The film culminates with the couple spending the night at a hotel. A flashback reveals the truth: after sexual abuse by her uncle during her orphaned childhood, Belle snapped and murdered her uncle, which resulted in her confinement in Greenwood Mental Hospital. Now, Belle is finally arrested by the police, but not before she murders Stephen. The title is explained: they were both deadly strangers.

==Cast==
- Hayley Mills as Belle Adams
- Simon Ward as Stephen Slade
- Sterling Hayden as Malcolm Robarts
- Ken Hutchison as Jim Nicholls
- Peter Jeffrey as Belle's uncle
- Hubert Tucker as café owner
- Nina Francis as petrol station attendant
- George Collis as 1st motorcycle youth
- Ralph Arliss as 2nd motorcycle youth
- Juliet Aykroyd as Stephen's girlfriend
- Roger Nott as motorcycle policeman
- Norman Tyrrell as hotel receptionist
==Filming locations==
The film credits state that all filming was conducted in the West Country. Specifically, the locations have been identified as Bristol and Somerset.

==Release==
The film opened at the Rialto cinema in London on 27 March 1975.

==Critical reception==
The Monthly Film Bulletin wrote: "Red herrings (and there are shoals of them in Deadly Strangers) are a perfectly valid thriller device, as Hitchcock has frequently shown. But the withholding of essential plot information that is readily available to all the characters is bare-faced cheating, and in this respect, Sidney Hayers' inflated TV time-passer is guilty of something akin to criminal fraud. Why, for instance, is the audience not permitted to see the newspaper headline which gives the game away to everyone in the film? Why does the camera suddenly become subjective at moments of homicidal mania? The answers are obvious, but such deceptions prove to be a singularly vain and clumsy method of building tension. Not that it matters a great deal, since the film's outcome is so evident from the first five minutes that all subsequent scenes serve only to highlight and compound the improbability of the principal characters' behaviour. Hayley Mills and Simon Ward struggle valiantly to disguise the fact of their miscasting, but lost causes are clearly not their métier."

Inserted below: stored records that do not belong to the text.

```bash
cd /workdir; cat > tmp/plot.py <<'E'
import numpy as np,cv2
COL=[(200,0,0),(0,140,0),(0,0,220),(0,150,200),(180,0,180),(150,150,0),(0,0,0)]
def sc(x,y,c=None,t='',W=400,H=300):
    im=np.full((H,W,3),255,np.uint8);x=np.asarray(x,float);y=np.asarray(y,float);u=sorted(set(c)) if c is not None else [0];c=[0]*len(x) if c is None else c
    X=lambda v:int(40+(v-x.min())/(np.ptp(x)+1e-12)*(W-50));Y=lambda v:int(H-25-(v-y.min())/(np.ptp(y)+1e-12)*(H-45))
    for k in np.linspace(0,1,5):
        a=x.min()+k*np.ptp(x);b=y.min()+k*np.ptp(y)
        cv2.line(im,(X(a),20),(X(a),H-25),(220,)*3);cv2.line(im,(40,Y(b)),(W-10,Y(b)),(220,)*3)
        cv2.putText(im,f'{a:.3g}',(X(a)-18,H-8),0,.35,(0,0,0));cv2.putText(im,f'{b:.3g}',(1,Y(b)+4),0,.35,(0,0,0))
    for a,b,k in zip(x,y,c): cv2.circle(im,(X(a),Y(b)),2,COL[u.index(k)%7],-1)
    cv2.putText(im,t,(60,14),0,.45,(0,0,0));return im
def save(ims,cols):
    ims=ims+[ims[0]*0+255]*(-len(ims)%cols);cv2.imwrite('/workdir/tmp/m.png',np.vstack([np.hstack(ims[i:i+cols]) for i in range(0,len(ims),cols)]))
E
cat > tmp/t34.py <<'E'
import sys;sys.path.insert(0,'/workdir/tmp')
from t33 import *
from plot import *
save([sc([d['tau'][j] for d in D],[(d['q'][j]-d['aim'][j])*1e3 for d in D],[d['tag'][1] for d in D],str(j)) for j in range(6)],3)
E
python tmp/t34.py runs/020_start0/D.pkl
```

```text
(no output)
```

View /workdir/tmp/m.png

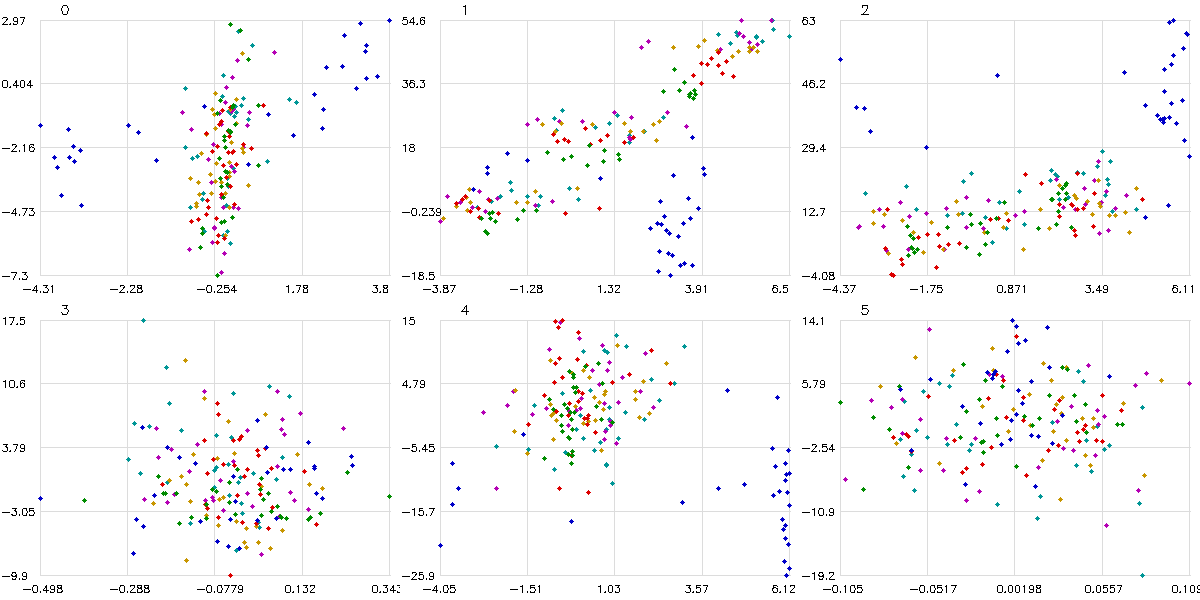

Time Out noted "old-fashioned psychopathic goings-on in the West Country" and its "sole redeeming feature is Hayley Mills, who suggests an actress capable of much better things than she has been offered recently. Hayers, to his credit, does exploit her best quality – an insolent, slightly offhand sex appeal."

TV Guide found it an "occasionally intriguing tale," concluding that it was "well done, but it seems to bog down in its own cleverness."

Filmink called the film "a psycho thriller with Simon Ward in which Mills went nude again but couldn't compensate for a lack of story."